The spokesman said the firm has "tested approaches" that address topics including vision and strategy, delegated budgets, commissioning capabilities, governance, leadership, engagement of stakeholders and patients, and starting up operations.

According to Pulse magazine, which detailed the story, PwC has also been signing contracts with strategic health authorities and primary care trusts to advise on GP consortia.

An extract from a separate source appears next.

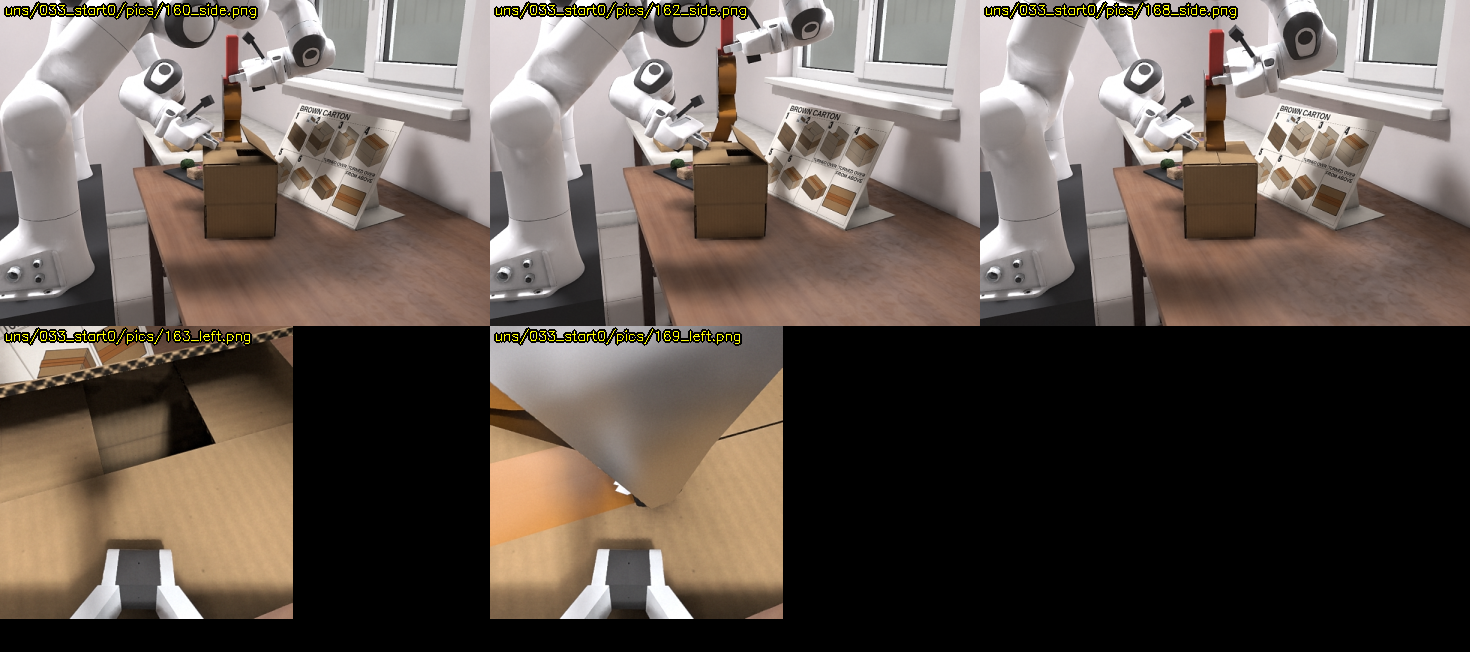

PwC is designing a national checklist to ensure consortia have suitable governance, management structures and support before budgets are handed over, it said.

Dr Jonathan Steel, a GP in Uley, Gloucestershire, and senior clinical consultant to PwC, told Pulse the firm was advising GPs on leadership, organisational delivery and governance, and was in talks around providing contracting and procurement support.

But Dr Paul Hobday a GP in Maidstone, Kent, told the magazine: "The policy of the moment is 'if it moves, privatise it'.

"All contracts should be transparent, and accounts published in full, as profits come from taxpayers' money."

Karen Jennings, Unison assistant general secretary, said: "Unison has long been warning that the Tories' titanic reorganisation would leave the door wide open for private companies to dominate our NHS - and here is the evidence.

"Just one private company - McKinsey - has already signed up one fifth of the pathfinder consortia, and we know other big companies are getting their teeth stuck into large chunks of the rest.

"They include management consultants and big accountancy firms like KPMG and PwC.

"The health service is about what's best for patients, not the bottom line.

"Less than two years ago McKinsey produced a much-derided report which called for more than 100,000 health workers to be sacked.

"Their vision for the NHS is clear, and was widely panned as being disastrous.

"This is the type of company the Tories are happy to welcome through the front door of our health service."